Toutefois, il faut réserver sa place ici :

https://www.anglet.fr/sorties/agendas/detail-dun-agenda/actualites/quelle-est-lethique-des-temps-presents/


MARDI 4 NOVEMBRE


Philippe Caumières, professeur agrégé de philosophie, auteur de Castoriadis. Le projet d’autonomie, éditions Michalon, 2007.


Le sens de la démocratie

Il pourra paraître quelque peu surprenant, pour ne pas dire naïf, de prétendre envisager le sens de la démocratie : n’est-elle pas, comme le rappelle souvent Cornelius Castoriadis, ce que son nom indique, à savoir le pouvoir du peuple ? Pour paraître limpide, une telle approche bute toutefois sur l’épineuse question de savoir ce qu’il en est au juste du peuple. Comment définir le pouvoir politique d’une entité non spécifiée ? Ce qui s’affirme par là n’est-ce pas, de fait, le pouvoir de quelques-uns ? Penser la démocratie comme le fait Castoriadis, ce serait donc dénier une division sociale comme le dénonce sévèrement Claude Lefort en raison du risque de domination totalitaire que cela fait courir. Aussi propose-t-il, non de définir la démocratie, mais de la désigner comme un type de société où nul ne saurait s’approprier le pouvoir.

Derrière ces approches de la démocratie, il faut donc relever une option quant à la nature du pouvoir. Si Lefort considère celui-ci comme relevant d’une dynamique inquiétante qui le porte à s’affirmer toujours davantage, Castoriadis le pense plutôt comme ce qui permet l’action collective. Une telle divergence s’explique sans doute du fait la démocratie n’est pas envisagée selon une même perspective : Lefort s’intéresse à l’histoire politique récente, percevant la démocratie comme l’Autre de la monarchie aussi bien que du totalitarisme ; Castoriadis, lui, fait retour sur l’expérience Grecque ancienne, à Athènes au Ve siècle. Nous tâcherons de manifester qu’elle permet surtout d’éclairer les tendances à l’œuvre dans les sociétés occidentales modernes.



MARDI 2 DÉCEMBRE


Frédéric Schiffter, philosophe, romancier. Dernier titre paru : Carnets d’un honnête homme, éditions Le Condottiere, 2025.


Écrire la philosophie

Comment écrire en philosophe ? En choisissant l'essai ? Le traité ? Le système ? Que gagne ou que perd une pensée quand elle opte pour l'une de ces expressions ? 

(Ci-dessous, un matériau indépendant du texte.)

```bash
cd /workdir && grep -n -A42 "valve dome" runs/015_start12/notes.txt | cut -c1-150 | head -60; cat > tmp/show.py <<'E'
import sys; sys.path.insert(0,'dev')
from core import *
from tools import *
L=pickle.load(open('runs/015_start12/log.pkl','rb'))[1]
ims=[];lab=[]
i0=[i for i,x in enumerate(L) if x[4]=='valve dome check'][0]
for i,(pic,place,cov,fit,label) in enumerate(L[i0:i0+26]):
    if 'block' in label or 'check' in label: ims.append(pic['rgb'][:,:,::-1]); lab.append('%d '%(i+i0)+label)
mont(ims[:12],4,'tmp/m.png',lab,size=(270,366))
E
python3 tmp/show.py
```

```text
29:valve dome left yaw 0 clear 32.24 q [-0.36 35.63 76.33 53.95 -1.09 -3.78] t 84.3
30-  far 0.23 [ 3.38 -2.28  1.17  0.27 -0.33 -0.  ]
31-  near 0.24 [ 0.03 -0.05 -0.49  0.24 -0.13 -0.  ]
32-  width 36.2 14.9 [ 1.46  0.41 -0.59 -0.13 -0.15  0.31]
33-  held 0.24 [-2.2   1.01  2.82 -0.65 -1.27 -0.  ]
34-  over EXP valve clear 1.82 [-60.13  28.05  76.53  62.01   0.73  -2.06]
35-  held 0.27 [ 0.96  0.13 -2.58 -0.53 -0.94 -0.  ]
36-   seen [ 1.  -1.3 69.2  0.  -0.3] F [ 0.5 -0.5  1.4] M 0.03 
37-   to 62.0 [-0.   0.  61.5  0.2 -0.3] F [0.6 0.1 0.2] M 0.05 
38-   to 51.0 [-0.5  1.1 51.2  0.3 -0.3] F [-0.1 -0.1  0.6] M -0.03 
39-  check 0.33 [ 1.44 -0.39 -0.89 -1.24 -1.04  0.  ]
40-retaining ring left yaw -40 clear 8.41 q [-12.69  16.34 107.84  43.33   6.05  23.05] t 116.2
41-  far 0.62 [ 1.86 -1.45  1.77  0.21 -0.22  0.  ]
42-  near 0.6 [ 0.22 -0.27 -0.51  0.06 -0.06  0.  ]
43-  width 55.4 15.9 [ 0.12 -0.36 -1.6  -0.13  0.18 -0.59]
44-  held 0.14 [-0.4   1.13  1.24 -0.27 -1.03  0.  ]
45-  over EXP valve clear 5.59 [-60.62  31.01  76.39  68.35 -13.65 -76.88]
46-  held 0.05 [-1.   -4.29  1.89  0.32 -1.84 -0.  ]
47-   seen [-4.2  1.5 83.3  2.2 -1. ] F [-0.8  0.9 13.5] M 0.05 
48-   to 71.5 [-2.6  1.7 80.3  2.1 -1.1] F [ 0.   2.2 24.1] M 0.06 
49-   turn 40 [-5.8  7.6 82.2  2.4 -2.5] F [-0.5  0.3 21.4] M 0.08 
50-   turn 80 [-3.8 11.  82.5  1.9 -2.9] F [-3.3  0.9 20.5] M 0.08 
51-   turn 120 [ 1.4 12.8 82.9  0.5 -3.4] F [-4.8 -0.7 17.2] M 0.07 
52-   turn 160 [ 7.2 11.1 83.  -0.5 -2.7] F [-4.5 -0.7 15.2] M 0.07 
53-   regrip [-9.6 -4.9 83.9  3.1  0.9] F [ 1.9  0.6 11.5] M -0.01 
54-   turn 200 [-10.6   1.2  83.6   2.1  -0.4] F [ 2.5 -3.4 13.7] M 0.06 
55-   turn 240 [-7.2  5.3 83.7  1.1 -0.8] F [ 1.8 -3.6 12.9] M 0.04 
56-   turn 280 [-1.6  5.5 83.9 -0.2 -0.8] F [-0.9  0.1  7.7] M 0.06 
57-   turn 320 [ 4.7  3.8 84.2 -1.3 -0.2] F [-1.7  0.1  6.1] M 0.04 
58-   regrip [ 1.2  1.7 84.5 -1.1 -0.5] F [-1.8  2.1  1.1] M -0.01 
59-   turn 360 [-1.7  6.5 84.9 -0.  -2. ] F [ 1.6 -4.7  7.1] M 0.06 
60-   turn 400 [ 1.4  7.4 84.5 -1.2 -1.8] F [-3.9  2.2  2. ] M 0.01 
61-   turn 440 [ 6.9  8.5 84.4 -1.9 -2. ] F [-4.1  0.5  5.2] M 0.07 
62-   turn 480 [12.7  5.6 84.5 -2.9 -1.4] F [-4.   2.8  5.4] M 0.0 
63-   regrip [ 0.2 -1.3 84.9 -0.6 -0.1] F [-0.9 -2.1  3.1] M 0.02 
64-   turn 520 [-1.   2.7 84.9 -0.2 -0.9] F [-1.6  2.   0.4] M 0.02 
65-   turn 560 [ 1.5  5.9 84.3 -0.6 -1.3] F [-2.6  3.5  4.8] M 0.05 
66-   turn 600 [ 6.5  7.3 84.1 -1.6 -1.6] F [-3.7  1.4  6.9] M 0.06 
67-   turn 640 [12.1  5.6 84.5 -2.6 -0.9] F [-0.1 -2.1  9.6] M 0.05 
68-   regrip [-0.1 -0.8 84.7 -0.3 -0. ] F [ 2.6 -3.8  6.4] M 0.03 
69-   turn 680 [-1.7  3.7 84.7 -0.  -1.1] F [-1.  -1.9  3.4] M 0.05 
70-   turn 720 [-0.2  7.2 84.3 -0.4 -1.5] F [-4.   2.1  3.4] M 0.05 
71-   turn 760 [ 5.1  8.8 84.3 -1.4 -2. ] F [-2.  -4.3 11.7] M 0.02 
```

Où se trouve le plaisir du texte pour le lecteur ?



MARDI 6 JANVIER


Anne-Sophie Moreau, philosophe. Dernier ouvrage paru : Fermentations, éditions du Seuil.


S'inspirer du vivant pour faire société ?


Notre vision de la société influence notre vision de la nature, et inversement. Avec les découvertes récentes sur le microvivant - les bactéries, les champignons... -, nous sommes amenés à repenser complètement notre rapport à la santé, à l'écologie, mais aussi à réinventer nos rapports sociaux. En quoi pouvons-nous nous inspirer du vivant pour être plus résilients ? Sauverons-nous l'humanité en soignant le microbiote des sols ? Allons-nous vers un monde plus égalitaire, plus coopératif, ou au contraire vers un monde plus fermé, plus hostile à l'altérité ? L'idéal de la croissance fera-t-il place à celui d'une économie régénérative ? Anne-Sophie Moreau tentera de répondre à ces questions et d'esquisser, en partant des réflexions de son dernier livre, ce que pourrait être une "société de la fermentation".




MARDI 3 FÉVRIER


Alexandre Lacroix, philosophe. Rédacteur en chef de Philosophie Magazine. Dernier ouvrage paru : Devenir écrivain, Allary éditions .


Comment on écrit ?

Dans les coulisses de l'écriture et de la publication


Auteur de vingt-cinq romans et essais, d'albums pour la jeunesse, Alexandre Lacroix a récemment publié un roman autobiographique, "Devenir écrivain", dans lequel il raconte toutes les étapes par lesquelles il est passé de ses premiers brouillons à la publication de son premier roman.

Lors de cette rencontre exceptionnelle, il lèvera le voile sur son processus créatif en montrant des pages de son manuscrit initial et en les confrontant à la version définitive.

Comment un texte se construit-il ? Quelles transformations opère le travail d'écriture et de réécriture ?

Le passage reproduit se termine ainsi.